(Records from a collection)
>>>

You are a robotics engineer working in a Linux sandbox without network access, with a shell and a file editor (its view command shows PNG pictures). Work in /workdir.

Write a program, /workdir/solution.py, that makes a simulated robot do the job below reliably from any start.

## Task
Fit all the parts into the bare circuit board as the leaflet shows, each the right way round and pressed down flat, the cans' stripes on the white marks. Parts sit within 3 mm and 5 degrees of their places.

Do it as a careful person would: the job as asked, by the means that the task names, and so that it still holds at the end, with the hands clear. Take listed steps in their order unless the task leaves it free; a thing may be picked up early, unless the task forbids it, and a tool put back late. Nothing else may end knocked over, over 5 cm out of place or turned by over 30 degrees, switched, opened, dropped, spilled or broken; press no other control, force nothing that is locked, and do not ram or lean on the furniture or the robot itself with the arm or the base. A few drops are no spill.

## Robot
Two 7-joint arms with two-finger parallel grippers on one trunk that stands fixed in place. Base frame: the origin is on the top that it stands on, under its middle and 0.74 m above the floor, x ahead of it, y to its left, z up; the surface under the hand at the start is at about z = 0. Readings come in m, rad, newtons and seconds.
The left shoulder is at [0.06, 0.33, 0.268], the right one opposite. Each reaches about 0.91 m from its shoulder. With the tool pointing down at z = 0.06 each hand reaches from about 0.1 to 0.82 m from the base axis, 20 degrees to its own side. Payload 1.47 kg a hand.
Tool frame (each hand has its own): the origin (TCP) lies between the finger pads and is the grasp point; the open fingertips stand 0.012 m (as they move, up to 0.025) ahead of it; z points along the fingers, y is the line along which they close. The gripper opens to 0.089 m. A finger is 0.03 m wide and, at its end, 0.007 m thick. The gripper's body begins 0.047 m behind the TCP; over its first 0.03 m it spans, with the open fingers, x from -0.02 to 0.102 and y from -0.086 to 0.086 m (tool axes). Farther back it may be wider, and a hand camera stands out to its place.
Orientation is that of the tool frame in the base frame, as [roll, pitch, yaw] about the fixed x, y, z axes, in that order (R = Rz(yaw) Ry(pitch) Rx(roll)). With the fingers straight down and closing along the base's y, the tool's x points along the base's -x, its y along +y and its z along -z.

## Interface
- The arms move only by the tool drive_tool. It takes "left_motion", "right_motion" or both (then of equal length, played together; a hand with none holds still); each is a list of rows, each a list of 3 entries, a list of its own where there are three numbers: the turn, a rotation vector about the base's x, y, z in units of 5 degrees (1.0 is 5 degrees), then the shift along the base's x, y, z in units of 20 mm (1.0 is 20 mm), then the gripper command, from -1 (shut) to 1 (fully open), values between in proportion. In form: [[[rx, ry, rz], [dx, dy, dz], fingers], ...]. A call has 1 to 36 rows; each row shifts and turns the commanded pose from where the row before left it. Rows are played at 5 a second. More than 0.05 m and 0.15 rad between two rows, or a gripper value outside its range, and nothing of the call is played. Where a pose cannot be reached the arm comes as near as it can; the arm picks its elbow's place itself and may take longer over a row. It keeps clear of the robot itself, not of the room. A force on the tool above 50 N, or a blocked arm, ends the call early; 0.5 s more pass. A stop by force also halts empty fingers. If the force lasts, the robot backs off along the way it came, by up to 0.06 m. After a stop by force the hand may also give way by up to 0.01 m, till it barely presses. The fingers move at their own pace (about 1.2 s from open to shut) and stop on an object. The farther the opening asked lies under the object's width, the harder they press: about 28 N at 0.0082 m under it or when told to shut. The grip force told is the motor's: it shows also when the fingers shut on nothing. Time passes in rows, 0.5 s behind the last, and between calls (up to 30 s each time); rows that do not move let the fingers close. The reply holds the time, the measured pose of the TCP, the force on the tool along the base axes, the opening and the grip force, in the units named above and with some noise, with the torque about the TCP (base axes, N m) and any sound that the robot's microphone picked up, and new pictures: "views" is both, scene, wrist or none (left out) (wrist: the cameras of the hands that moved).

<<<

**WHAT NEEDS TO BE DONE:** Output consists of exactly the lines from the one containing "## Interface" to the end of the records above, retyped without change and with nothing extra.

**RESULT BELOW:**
## Interface
- The arms move only by the tool drive_tool. It takes "left_motion", "right_motion" or both (then of equal length, played together; a hand with none holds still); each is a list of rows, each a list of 3 entries, a list of its own where there are three numbers: the turn, a rotation vector about the base's x, y, z in units of 5 degrees (1.0 is 5 degrees), then the shift along the base's x, y, z in units of 20 mm (1.0 is 20 mm), then the gripper command, from -1 (shut) to 1 (fully open), values between in proportion. In form: [[[rx, ry, rz], [dx, dy, dz], fingers], ...]. A call has 1 to 36 rows; each row shifts and turns the commanded pose from where the row before left it. Rows are played at 5 a second. More than 0.05 m and 0.15 rad between two rows, or a gripper value outside its range, and nothing of the call is played. Where a pose cannot be reached the arm comes as near as it can; the arm picks its elbow's place itself and may take longer over a row. It keeps clear of the robot itself, not of the room. A force on the tool above 50 N, or a blocked arm, ends the call early; 0.5 s more pass. A stop by force also halts empty fingers. If the force lasts, the robot backs off along the way it came, by up to 0.06 m. After a stop by force the hand may also give way by up to 0.01 m, till it barely presses. The fingers move at their own pace (about 1.2 s from open to shut) and stop on an object. The farther the opening asked lies under the object's width, the harder they press: about 28 N at 0.0082 m under it or when told to shut. The grip force told is the motor's: it shows also when the fingers shut on nothing. Time passes in rows, 0.5 s behind the last, and between calls (up to 30 s each time); rows that do not move let the fingers close. The reply holds the time, the measured pose of the TCP, the force on the tool along the base axes, the opening and the grip force, in the units named above and with some noise, with the torque about the TCP (base axes, N m) and any sound that the robot's microphone picked up, and new pictures: "views" is both, scene, wrist or none (left out) (wrist: the cameras of the hands that moved).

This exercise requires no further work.